Now that my blurry eyes have cleared and my brain has slowed to a crawl, Jake, I see there are MANY typos in that post! That’s what happens when you try to keep your typing up with the speaker. Perhaps Jessica will let me go back and fix them, hint, hint, Jessica. :)

Hopefully in the hurry, you got the important points, though.

To add to Jessica’s answer, the most important takeaway from this presentation is that the quality of your content is what matters most. Don’t just create it for the sake of creation.

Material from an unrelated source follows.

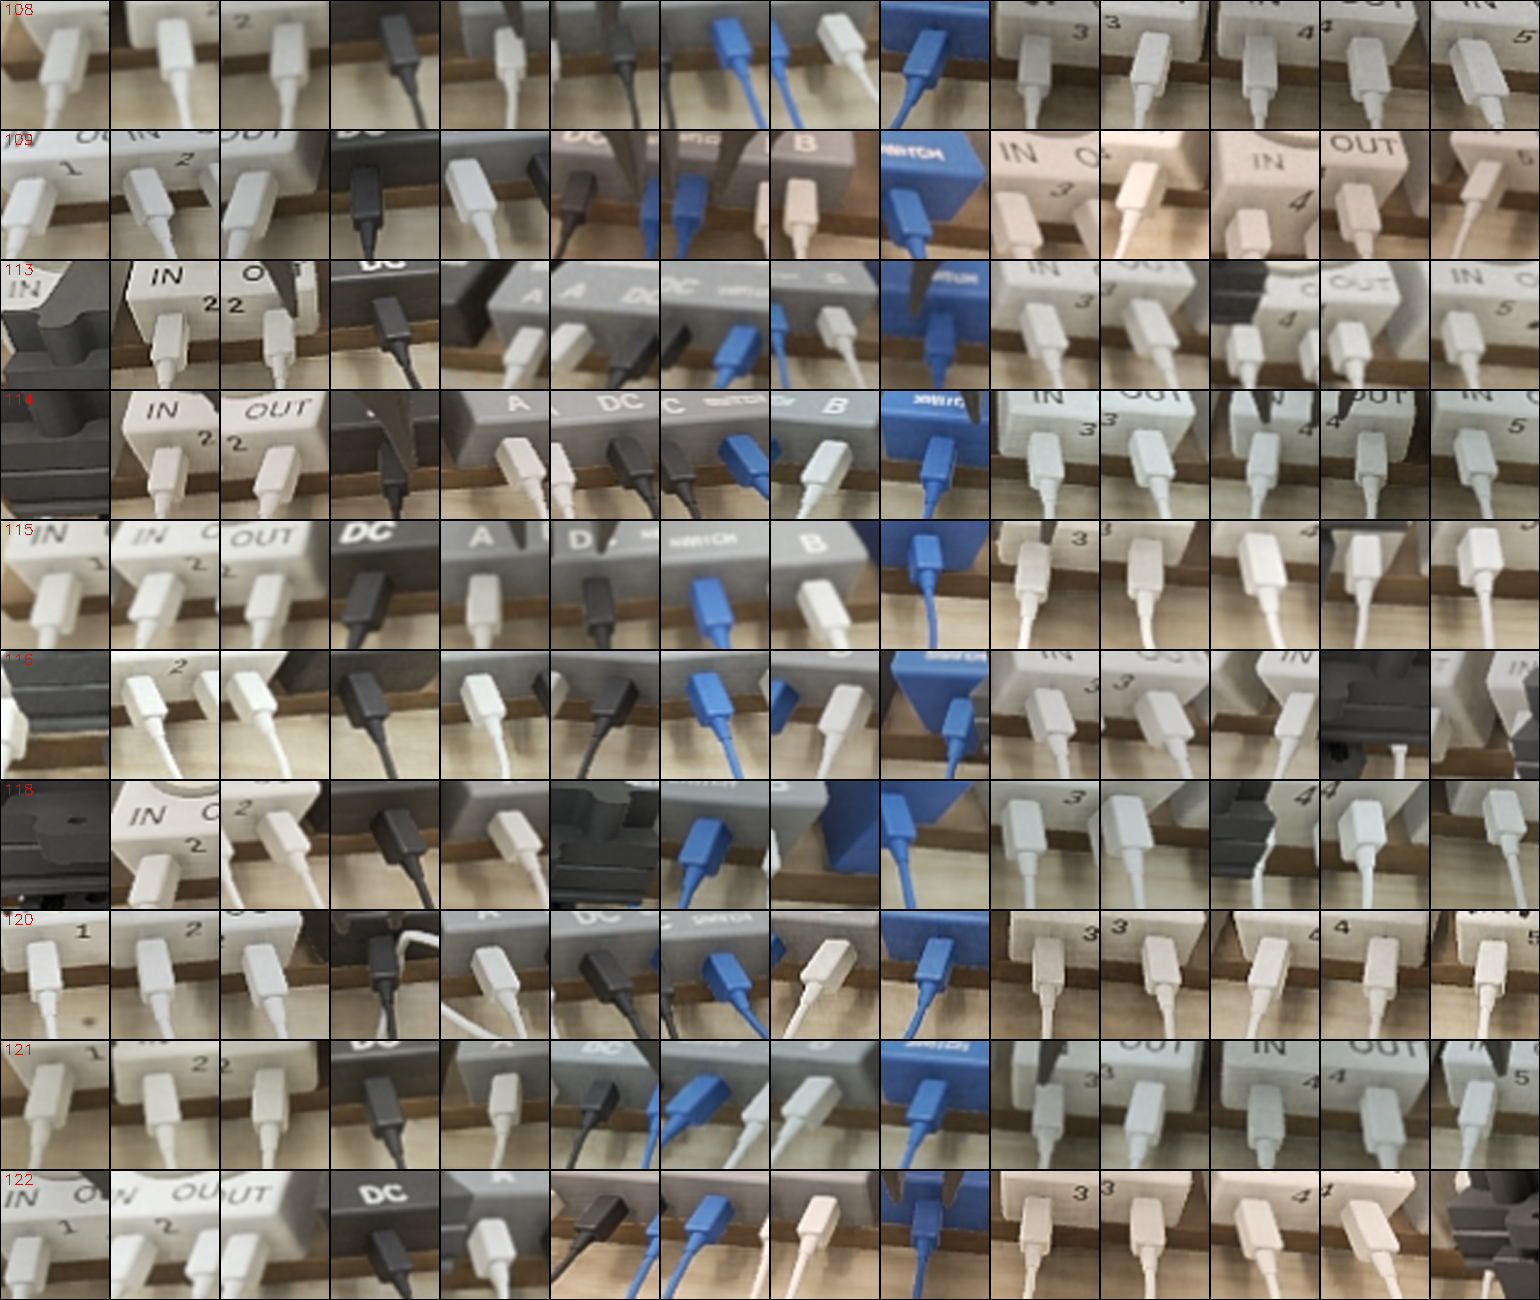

Make it count and make it work for you which is why there was so much attention to developing your site personas to ensure you deliver what your visitors are looking for.

Once you have that quality content, you can then get more bang out of it by repurposing it in other ways such as Jessica suggested. You can also place that content in its various forms off site, as appropriate, in places like Slideshare, Hubpages, Squidoo, Podcast Alley, Youtube, etc. That will increase your exposure.

One suggestion the speaker made was to take a lengthy whitepaper and turn it into a series of blog posts. How about doing the same with videos? And how about taking an article with a lot of data and turning it into an infographic? Or making several posts on your Facebook business page with points you made in your blog?

While the options are not endless, hopefully that’s enough to at least give you some time off from your writing so you can get out and enjoy the fresh air while your content continues to work for you.

And, I too, hope that helps!

Kathy

Hi there and thanks for your comment (and keen eye!) — this is a liveblog of an SMX West session, so while I wasn’t there personally, I can imagine what is being said here.

Take a topic you wrote for one medium and find different ways to create it into other types of content. My personal advice would be to look at all the content mediums you have available to you and think about how that topic can fit into that medium.

So a newsletter article can be turned into tweets, into a blog post, into a video, into a white paper and so on. The topic is essentially the same but the medium and the content varies.

Hope that helps!

Jessica

Speaking of high quality content, just wanted to let you know you are missing an”s” in the following sentence : “products or services throughout thes ales cycle” Now thats out of the way, on to a question I had. When you refer to re purposed content, what does that mean exactly?